I would first ask who would establish the generally accepted norms, due to
the seemimgly wide range of opinion among extropians. But, moving on:
This question relates to one of the 'tough' questions that I proposed and
Greg Burch tackled to some degree. I am genuinely curious as to whether an
extropian polity, enclave or other type of community might involve in any
degree what we currently know as 'the rule of law' which derives its
origins from the Napoleonic Code and the Code of Hammurabi. (Both
autocratic rulers, and yet they delegated some responsibility for rule to
the people in the form of courts and juries.) If an individual exhibits a
lack of self-control or a lack of personal responsibility that harms
another individual in some way, what mechanisms would exist to reduce the
harm or prevent further harm?
We can see this very question at work in the present-day American judicial
system, in the realm of mediation within the court system. As cases get
moved into the mediatio process first, prior to ever going to trial, the
opportunity is provided for the persons involved to take responsibility for
the outcome, to craft their own solution to the problem. The actual court
trial is the fallback for a failure of the parties to come to agreement,
but in many cases the issues are more clearly understood by all involved.
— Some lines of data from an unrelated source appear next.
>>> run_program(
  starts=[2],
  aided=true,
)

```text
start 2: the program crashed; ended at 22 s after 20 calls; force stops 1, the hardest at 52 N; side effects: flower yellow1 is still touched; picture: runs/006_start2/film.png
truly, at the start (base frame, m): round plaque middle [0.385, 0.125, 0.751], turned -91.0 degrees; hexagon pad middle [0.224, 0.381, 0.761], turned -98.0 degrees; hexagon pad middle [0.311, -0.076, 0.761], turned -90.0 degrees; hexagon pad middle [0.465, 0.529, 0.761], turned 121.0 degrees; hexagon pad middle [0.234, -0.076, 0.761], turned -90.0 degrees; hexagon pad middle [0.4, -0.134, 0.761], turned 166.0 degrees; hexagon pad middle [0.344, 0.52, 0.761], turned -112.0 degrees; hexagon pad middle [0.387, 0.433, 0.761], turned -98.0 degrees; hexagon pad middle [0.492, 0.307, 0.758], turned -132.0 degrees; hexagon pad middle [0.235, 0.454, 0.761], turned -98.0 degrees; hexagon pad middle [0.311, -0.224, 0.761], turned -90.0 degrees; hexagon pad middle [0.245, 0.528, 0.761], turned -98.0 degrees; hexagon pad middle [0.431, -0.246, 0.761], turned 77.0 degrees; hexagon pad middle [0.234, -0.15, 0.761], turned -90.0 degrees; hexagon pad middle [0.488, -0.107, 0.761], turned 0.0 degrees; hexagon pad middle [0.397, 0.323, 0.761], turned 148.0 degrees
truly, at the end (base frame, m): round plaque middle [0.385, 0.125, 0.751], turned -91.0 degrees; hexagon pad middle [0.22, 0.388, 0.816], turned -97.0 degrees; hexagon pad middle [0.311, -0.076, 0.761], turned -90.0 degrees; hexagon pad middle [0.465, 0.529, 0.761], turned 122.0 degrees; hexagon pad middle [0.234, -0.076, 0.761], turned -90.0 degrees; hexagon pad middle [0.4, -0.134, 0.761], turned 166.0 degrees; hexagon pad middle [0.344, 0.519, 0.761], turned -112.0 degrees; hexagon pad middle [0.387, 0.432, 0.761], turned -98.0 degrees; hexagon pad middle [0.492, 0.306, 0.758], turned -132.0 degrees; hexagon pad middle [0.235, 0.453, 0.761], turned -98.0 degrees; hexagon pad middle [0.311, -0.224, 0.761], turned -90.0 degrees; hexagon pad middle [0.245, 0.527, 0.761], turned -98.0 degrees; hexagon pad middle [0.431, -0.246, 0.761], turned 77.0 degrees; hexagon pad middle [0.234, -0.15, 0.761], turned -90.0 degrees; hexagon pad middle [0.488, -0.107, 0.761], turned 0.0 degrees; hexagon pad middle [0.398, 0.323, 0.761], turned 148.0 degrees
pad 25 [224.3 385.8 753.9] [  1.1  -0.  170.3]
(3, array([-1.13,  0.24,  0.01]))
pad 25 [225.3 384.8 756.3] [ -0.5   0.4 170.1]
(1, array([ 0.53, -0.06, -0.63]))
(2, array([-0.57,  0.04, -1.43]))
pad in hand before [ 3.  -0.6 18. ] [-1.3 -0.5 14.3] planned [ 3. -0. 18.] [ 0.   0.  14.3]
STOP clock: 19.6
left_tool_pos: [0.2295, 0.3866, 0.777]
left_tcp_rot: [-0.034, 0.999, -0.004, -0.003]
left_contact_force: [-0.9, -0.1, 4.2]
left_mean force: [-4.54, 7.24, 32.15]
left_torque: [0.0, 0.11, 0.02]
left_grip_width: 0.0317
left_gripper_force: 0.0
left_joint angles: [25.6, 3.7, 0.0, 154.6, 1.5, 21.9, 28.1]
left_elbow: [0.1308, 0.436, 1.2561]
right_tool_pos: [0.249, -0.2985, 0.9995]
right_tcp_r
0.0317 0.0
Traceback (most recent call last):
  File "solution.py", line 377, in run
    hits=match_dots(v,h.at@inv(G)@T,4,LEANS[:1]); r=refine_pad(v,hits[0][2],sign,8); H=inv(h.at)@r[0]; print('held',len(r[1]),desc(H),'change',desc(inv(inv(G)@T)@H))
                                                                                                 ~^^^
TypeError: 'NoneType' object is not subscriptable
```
Many codes of mediator ethics, however, restrict mediators from taking on
any case in which the power imbalance between the parties is severe,
generally child abuse, spousal abuse, and physical assault cases. Sexual
harassment cases are riding a fine line in this arena, because in some
cases the parties respond quite well to mediation and in other cases the
abuse level is simply too high. Victim-offender mediation is a new area of
mediation practice in which someone who has inflicted harm on another meets
with them to formulate ways of paying some sort of reparation.